Vladimir Kazarinov, head of the market’s Organization of Trade Department, said a tenant’s contract can be terminated for repeatedly violating market rules, but because the market has no system to track violations, it impossible to determine which companies are repeat offenders.

Marija Piščikova, the head of the market’s Sanitary Department, said she is aware that Solovs and Fildaros frequently incur violations for selling expired food. But she said she considers it a minor issue.

She said her department is mainly concerned with the safety of raw goods that could spoil, not packaged wares.

“We have no concern about Solovs,” she said. “I take it [expired food] along the way, throw it in the trash, and that is all.” Asked by a journalist why she simply throws the food away rather than writing an official report about multiple violations at the stall, she replied, “You can complain about me to the UN.”

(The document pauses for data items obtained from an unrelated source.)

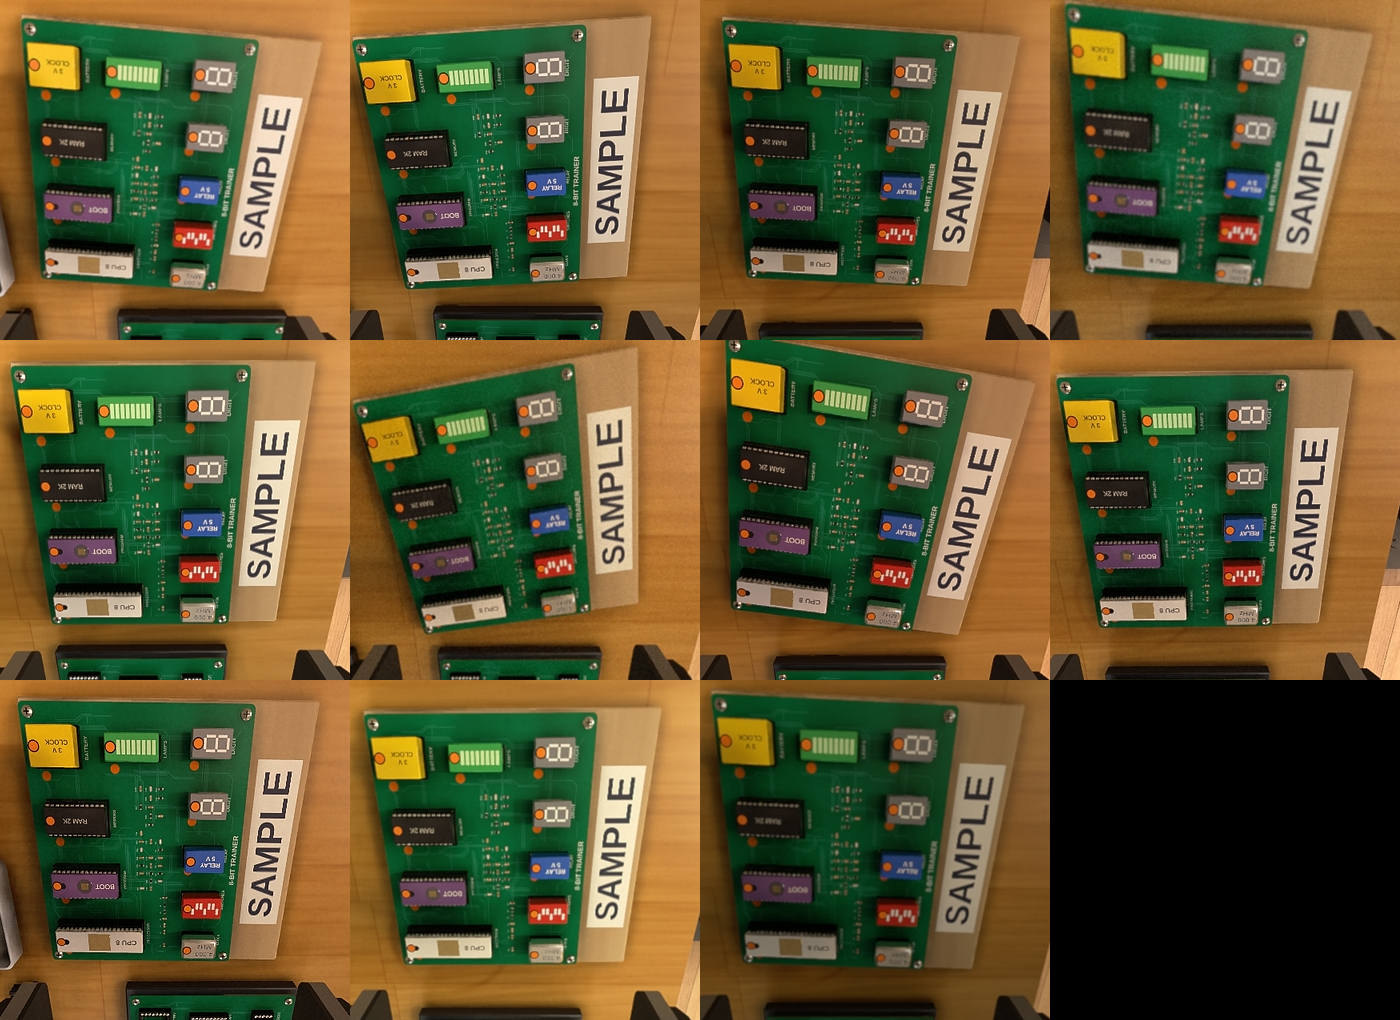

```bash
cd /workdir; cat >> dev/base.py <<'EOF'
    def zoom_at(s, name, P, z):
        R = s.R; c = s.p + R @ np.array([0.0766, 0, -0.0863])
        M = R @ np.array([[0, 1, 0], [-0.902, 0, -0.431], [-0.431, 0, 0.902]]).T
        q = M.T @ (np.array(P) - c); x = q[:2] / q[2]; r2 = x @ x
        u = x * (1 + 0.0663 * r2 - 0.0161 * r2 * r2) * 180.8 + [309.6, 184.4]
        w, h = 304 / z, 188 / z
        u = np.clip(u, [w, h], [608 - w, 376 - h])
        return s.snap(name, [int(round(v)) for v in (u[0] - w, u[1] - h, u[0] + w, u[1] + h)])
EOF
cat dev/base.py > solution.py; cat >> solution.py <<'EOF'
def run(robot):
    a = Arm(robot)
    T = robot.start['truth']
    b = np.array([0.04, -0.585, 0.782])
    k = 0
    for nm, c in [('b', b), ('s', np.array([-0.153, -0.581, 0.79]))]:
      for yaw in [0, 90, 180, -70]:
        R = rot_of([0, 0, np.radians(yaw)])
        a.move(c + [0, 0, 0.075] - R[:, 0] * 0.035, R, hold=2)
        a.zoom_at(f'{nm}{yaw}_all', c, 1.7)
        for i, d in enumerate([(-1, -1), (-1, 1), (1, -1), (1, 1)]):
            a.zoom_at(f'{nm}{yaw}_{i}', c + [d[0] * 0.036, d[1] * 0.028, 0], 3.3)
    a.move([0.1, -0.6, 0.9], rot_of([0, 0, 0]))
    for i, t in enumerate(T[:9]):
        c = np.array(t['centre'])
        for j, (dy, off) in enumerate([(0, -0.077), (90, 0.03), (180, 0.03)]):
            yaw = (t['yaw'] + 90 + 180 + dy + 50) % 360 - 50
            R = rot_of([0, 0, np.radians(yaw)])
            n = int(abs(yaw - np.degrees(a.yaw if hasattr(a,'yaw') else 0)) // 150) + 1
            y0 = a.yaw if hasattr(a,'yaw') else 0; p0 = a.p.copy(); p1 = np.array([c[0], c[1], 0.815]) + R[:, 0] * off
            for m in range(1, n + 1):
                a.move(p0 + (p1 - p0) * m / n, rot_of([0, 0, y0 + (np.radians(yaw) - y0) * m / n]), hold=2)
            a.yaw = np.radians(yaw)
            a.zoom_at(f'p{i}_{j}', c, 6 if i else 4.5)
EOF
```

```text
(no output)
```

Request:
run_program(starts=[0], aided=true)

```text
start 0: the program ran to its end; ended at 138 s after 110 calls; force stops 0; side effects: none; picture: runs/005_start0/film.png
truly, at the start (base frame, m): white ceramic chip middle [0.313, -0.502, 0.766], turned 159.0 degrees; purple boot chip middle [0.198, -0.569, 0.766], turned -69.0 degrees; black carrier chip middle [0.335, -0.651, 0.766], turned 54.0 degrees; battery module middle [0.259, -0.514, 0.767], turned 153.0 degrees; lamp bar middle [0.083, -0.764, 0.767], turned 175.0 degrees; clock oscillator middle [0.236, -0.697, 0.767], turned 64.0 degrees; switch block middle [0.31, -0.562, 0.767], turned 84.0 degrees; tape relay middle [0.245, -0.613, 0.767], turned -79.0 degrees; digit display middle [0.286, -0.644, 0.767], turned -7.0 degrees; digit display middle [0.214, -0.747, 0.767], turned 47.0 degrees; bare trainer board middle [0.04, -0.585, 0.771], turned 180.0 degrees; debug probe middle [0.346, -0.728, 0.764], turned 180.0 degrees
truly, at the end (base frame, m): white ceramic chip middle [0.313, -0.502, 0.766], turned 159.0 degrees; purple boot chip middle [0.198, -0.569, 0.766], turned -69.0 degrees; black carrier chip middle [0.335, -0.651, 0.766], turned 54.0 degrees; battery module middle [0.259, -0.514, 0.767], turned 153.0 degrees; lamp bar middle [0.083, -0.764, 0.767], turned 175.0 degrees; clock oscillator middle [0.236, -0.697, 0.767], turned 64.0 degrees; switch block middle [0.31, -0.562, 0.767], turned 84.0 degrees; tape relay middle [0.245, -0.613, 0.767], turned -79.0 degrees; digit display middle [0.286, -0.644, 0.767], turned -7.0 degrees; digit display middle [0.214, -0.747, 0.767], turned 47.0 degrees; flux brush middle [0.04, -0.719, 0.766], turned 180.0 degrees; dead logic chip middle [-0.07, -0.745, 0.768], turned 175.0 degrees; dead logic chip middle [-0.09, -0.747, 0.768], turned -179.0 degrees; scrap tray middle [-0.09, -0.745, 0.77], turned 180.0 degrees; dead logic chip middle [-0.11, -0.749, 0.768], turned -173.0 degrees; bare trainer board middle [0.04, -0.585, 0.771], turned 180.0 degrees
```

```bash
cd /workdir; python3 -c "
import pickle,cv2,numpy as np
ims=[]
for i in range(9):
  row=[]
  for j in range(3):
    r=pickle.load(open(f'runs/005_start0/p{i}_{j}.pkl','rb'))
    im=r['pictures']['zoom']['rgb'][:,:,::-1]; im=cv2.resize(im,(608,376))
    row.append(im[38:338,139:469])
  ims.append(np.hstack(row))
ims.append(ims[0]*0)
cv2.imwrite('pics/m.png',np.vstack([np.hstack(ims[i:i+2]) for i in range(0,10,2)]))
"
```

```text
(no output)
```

Food confiscated by inspection (Photo by Baiba Kļava)Food confiscated by inspection (Photo by Baiba Kļava)

 

An Inspection

After being asked for comment on falsified goods, the FVS arranged an inspection of three Solovs food stalls in late February.

Two inspectors wearing disposable green coats washed their hands and began to comb through one stall’s wares shortly after 10 a.m. Almost immediately they found suspiciously labeled packages plastered with stickers covering up older expiration dates, which they dumped into large, green plastic bags.

Zoja, a woman working at one of the stalls, spoke no Latvian. In Russian she said she had only worked there for two weeks and knew nothing about re-labeling.

“We receive what is brought from the warehouse,” she said. “We do nothing. They supply us with everything.”

All told, 285 kilograms of food were confiscated from the three Solovs stalls, and 1,900 euros in fines — almost as much as the company’s declared profits for the past two years combined — were issued.

But no stalls were closed. On a recent day, “Shanghai” was as crowded as usual, thronging with teenagers from nearby schools and adults looking for a bargain.

One shopper, Dace Liepiņa said she often visits the stalls because they’re easier to navigate and the prices are better than at supermarkets.

“The offerings are very wide,” she said. “Why not use it as an opportunity to save some money?”

But Liepiņa said fake labels give her pause.

"I wouldn't want to buy an old product because I don't know exactly how old it is — maybe it's a month, maybe it's a year, maybe it's even more,’’ she said. “Thank God everything has been fine so far, but you can never know."